DBPfp (TTHMfp and HAA5fp) samples were collected in preserved, headspace-free, clean vessels. The harvested samples were stored in the refrigerator at 4 °C and analyzed within 24 hours of sampling. The TTHMfp and HAA5fp of the clearwell at the Britannia production plant were analyzed using Standard Methods for the Examination of Water and Wastewater (APHA 1989), method 6251B, with a modified contact time of 1 hour. The modified chlorine contact time of one hour is shorter than contact times of DBPfp measurements used to simulate the formation potential in residual taps. The clearwell contact time was used in this study when measuring the DBPfp to directly correlate the results of the study to the operation of the plant (Delatolla et al. 2015). Hence, prior to DBP analysis all samples were filtered with a 0.45 μm filter and dosed with 1.5 mg/L of chlorine and stored in the dark for 1 hour. USEPA Method 524.4 (USEPA 2013) was used to measure TTHM. In particular, the TTHM samples were analyzed for chloroform, bromoform, dichlorobromomethane and dibromochloromethane. To verify the accuracy of the TTHM method, replicate samples were analyzed for each sample; with replication showing a relative standard deviation of 0.027. The group of HAA5 constituents measured includes chloroacetic acid, bromoacetic acid, dichloroacetic acid, trichloroacetic acid and bromochloroacetic acid. The HAA5 concentrations in samples were determined using the USEPA Method 552.2 (Munch et al. 1995) as a method of extraction and the MOE LaSB method OPHAA-E3383 (MOE 2010) as a method of analysis. The HAA5 samples were analyzed in replicates with a relative standard deviation of 0.015.

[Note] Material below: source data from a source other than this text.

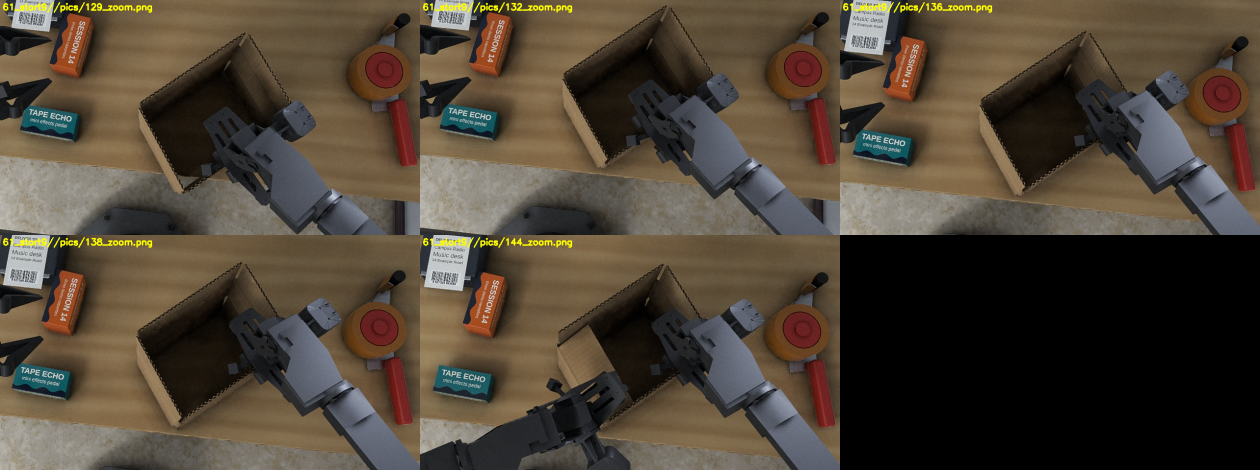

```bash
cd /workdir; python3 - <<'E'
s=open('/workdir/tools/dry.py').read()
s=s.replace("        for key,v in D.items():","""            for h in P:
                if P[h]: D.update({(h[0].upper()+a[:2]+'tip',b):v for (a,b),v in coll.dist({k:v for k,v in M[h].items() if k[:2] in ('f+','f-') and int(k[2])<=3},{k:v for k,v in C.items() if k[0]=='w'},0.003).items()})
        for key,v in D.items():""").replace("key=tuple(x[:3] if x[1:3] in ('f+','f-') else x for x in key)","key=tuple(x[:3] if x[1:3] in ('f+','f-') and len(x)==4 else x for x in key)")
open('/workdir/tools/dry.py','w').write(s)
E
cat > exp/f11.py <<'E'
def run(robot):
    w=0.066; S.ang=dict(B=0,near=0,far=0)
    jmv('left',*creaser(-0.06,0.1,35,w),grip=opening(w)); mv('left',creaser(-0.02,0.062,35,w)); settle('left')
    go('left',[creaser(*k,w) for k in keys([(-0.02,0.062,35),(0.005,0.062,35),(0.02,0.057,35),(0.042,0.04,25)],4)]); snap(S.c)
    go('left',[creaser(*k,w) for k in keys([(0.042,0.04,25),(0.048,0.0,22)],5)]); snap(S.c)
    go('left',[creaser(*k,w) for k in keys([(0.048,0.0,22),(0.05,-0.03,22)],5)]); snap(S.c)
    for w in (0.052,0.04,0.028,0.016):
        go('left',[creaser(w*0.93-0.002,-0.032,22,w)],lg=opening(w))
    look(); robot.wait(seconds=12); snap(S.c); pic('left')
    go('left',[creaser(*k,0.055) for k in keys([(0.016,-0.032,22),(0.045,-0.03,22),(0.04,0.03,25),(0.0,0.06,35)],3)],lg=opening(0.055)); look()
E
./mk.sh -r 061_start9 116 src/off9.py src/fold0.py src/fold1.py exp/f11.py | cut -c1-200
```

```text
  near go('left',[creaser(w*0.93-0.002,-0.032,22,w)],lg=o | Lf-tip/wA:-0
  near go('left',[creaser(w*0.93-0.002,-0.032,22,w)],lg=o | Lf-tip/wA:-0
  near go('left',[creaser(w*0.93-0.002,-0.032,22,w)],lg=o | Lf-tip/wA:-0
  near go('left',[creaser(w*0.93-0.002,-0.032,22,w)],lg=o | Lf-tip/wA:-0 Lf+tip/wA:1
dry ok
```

Ten anthracite and sand media samples (five samples from the control and five samples from the P enhanced biofilter) were collected during a sample run after 24 h of operation. The media samples were analyzed using VPSEM and CLSM in combination with viability analysis to measure the biofilm coverage of the biofilter media and cell viability of the attached bacteria.
Microscopic methods
Images of biofilm attached to the filter media of the control and P enhanced filters were captured using VPSEM without pre-treatment to reduce the destructive effects of traditional pre-treatment procedures associated with conventional SEM. Media was harvested in 5 replicates from each filter after 24 h of filter run time with the harvested media being analyzed at a pressure of 40 Pa using a Vega II-XMU SEM (Tescan USA Inc., Cranberry (PA), USA) variable pressure scanning microscope. For each harvested media, 20 images were captured at random locations on the media at magnifications between ×1,000 and ×2,000. Vision Assistant 7.1 (National Instruments, LabView 8.0, Austin (TX), USA) was used to calculate the percent biofilm coverage of the media.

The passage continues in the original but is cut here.